Le sélectionneur des Fennecs d’Algérie, Djamel Belmadi (à gauche), et celui des Lions de la Teranga du Sénégal, Aliou Cissé, au Caire, en juin 2019. / KHALED DESOUKI et JAVIER SORIANO / AFP

Chronique. Qui l’emportera du Sénégal ou de l’Algérie ce vendredi 19 juillet en finale de la 32édition de la Coupe d’Afrique des nations (CAN) ? Au pays des Lions de la Teranga, le doute n’est plus de mise. La mobilisation est générale et unanime autour d’une victoire qui ne peut en aucun cas leur échapper. Oubliées les critiques acerbes qui ont rythmé chaque pas ou initiative du sélectionneur national, Aliou Cissé, depuis quatre ans. Les observateurs hier les plus virulents sont devenus les premiers laudateurs.

Edgar Faure, homme politique français de la IVe et Ve République, avait pour coutume de dire que « ce n’est pas la girouette qui tourne, c’est le vent ». Aliou Cissé est défini, depuis la demi-finale gagnée contre la Tunisie, comme un tacticien hors pair, un fédérateur avisé de talents réels mais disparates. Même les ralliements tardifs évoquent une maîtrise d’ensemble, une véritable souveraineté dans le jeu collectif, quitte à forcer un peu les termes. Les prestations des Lions ont beau manquer d’éclat, et leurs adversaires de brio (Ouganda, Bénin et même Tunisie), rien n’arrête plus les censeurs d’autrefois, devenus dithyrambiques à souhait.

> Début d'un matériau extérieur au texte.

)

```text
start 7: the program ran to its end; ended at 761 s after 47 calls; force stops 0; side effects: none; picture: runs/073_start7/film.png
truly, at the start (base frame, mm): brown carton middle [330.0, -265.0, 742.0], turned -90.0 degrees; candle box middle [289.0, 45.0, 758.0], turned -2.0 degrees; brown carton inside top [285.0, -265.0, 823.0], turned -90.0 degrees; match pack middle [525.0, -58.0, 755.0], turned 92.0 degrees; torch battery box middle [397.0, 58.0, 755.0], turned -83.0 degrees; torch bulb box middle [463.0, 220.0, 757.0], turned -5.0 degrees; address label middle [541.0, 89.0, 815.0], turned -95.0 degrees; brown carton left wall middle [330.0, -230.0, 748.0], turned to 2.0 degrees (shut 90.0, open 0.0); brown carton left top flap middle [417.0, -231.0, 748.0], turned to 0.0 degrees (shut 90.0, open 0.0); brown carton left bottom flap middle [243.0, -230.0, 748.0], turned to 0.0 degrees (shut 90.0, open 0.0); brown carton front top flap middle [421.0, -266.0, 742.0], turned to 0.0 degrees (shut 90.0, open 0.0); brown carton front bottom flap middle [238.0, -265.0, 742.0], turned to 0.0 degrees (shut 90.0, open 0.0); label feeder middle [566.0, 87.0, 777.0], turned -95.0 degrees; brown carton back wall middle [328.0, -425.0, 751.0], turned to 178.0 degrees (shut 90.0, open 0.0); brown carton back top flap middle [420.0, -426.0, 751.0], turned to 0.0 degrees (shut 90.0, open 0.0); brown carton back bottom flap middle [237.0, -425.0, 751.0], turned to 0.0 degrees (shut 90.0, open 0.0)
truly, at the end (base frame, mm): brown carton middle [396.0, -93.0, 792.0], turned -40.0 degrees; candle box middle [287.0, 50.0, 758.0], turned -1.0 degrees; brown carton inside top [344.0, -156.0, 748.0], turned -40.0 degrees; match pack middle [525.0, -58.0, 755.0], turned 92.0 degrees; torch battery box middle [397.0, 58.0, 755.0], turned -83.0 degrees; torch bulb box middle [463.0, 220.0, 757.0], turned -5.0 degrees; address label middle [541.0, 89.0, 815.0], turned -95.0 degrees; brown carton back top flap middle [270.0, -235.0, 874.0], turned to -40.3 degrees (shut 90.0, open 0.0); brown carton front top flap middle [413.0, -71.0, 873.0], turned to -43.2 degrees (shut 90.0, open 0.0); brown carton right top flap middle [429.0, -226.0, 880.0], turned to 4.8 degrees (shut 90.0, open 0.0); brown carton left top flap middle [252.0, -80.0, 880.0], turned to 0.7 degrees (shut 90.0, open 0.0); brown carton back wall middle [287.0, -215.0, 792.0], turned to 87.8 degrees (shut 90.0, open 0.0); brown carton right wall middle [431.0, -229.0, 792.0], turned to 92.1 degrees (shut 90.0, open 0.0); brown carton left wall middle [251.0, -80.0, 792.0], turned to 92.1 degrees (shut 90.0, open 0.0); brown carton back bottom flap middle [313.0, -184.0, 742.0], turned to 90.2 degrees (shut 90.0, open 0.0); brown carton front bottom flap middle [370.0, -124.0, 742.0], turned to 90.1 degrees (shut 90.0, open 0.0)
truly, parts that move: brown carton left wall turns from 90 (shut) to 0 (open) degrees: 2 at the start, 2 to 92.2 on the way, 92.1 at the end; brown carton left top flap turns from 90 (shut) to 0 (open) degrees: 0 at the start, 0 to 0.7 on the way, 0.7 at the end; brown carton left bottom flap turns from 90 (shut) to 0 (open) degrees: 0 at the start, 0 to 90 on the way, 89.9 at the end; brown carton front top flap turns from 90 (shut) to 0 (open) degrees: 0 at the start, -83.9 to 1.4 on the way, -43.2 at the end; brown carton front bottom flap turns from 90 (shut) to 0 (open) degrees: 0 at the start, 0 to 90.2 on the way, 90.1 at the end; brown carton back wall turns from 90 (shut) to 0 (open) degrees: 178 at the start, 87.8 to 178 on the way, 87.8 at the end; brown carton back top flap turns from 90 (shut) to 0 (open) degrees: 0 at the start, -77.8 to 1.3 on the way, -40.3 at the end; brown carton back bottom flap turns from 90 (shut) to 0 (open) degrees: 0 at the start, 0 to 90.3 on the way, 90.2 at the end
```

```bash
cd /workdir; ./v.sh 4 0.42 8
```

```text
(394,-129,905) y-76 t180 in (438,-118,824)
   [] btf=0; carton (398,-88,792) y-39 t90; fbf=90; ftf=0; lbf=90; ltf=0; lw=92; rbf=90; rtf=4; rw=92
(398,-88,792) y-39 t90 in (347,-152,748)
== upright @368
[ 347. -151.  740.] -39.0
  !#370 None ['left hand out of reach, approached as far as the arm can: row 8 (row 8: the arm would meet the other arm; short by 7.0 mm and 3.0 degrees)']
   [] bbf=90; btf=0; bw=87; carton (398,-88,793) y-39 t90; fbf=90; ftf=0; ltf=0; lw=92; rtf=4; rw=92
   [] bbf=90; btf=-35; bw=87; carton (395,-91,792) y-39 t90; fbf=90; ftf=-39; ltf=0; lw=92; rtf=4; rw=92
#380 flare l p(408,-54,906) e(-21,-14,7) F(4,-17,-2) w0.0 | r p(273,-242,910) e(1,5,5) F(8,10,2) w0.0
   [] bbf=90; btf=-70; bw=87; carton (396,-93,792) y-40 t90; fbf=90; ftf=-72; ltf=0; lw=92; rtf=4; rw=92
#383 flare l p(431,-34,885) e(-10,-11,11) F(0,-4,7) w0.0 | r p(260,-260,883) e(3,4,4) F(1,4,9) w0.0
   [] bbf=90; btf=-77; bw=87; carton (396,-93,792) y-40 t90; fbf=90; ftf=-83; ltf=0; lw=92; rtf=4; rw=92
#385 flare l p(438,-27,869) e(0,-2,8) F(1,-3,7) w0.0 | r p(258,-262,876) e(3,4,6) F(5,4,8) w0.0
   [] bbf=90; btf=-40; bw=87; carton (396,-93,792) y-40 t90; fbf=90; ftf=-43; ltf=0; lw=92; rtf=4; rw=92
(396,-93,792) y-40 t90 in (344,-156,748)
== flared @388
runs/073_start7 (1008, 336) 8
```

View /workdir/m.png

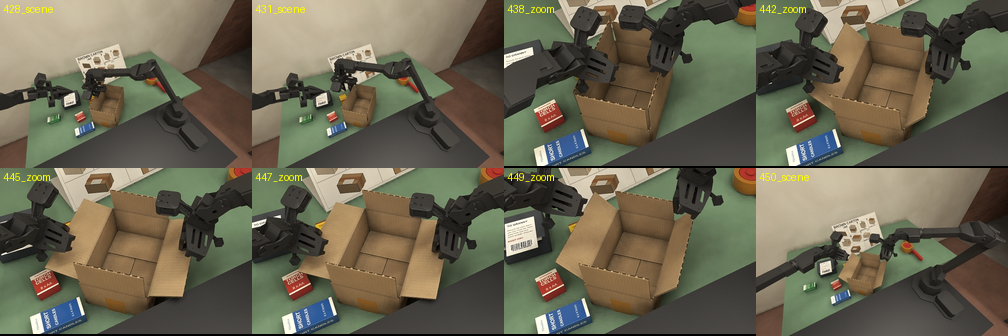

L’Algérie, sans doute la formation la plus convaincante depuis le début du tournoi, ne paraît pas un obstacle insurmontable, ni de taille à contrecarrer l’ambition de la sélection sénégalaise. Les effets de la fatigue – que les deux équipes ressentiront de la même manière – seront compensés par l’impérieux besoin de victoire du Sénégal. Le pays est à cran. Dans un contexte autrement plus dramatique, Edgar Faure, encore lui, avait dit : « L’Algérie est un problème de la quatrième dimension qui ne peut être résolu que par un personnage de la quatrième dimension. » Aliou Cissé sera-t-il ce personnage pour le Sénégal ? Tout le pays l’espère.

Surtout à un moment où l’ère des « sorciers blancs » semble peu à peu toucher à sa fin. Il est réconfortant que, pour sa 32édition, la finale de la CAN mette en opposition un entraîneur africain (Djamel Belmadi) à un autre entraîneur africain (Aliou Cissé), prouvant que la valeur est aussi en Afrique. Les fédérations africaines ont en général massivement fait appel à des entraîneurs étrangers, principalement des Européens. Si parmi ceux-ci, certains ont activement participé au développement technique du football continental, d’autres se sont ingéniés à en dénaturer l’essence, les vertus cardinales.

Un continent dans la soumission

Un sujet d’agacement qui s’ajoute à d’autres… Beaucoup, en effet, se sont demandé pourquoi la Confédération africaine de football (CAF) a fait appel à un Hollandais – donc à un Européen – pour légiférer à l’assistance vidéo à l’arbitrage (VAR) sur les actions litigieuses lors du match entre l’Algérie et le Nigeria ? Imagine-t-on une demi-finale de l’Euro confiée aux décisions d’un arbitre africain dans des conditions identiques ?

Il y a décidément quelque chose qui ne tourne pas rond sur le continent, un continent qui ne se complaît et ne se reconnaît que dans la soumission. La VAR n’est sans doute pas une pratique africaine, mais alors pourquoi avoir recours à elle ? D’autant que ce recours partiel (à partir des quarts) a plus posé de problèmes qu’il en a résolu.

Et puis, et puis. Même si des ponts aériens sont en train de s’organiser entre les pays des deux finalistes et Le Caire, on déplorera une fois encore l’absence de public durant cette CAN (les matchs de l’Egypte exceptés). Certes, la situation n’est pas nouvelle, mais il n’empêche : n’y a-t-il pas lieu que la CAF dépêche une commission pour tenter de remédier à cette désaffection qui rend la compétition incolore ? Les problèmes économiques et sociaux que connaît l’Afrique ne sont sans doute pas étrangers à cet état de fait. Mais a-t-on cherché des solutions ?

Plutôt que de se lancer dans des dépenses aussi inutiles que somptuaires (grands hôtels, limousines, classes supérieures dans les avions), la CAF ferait mieux de prévoir des subventions et des aides destinées au public populaire dans les pays organisateurs. Aux écoliers. Aux nécessiteux. Aux apprentis footballeurs. Aux femmes. Ce n’est pas là forcément la panacée, mais cela ne coûte rien de procéder à des essais.

Pape Diouf a été président de l’Olympique de Marseille de 2005 à 2009.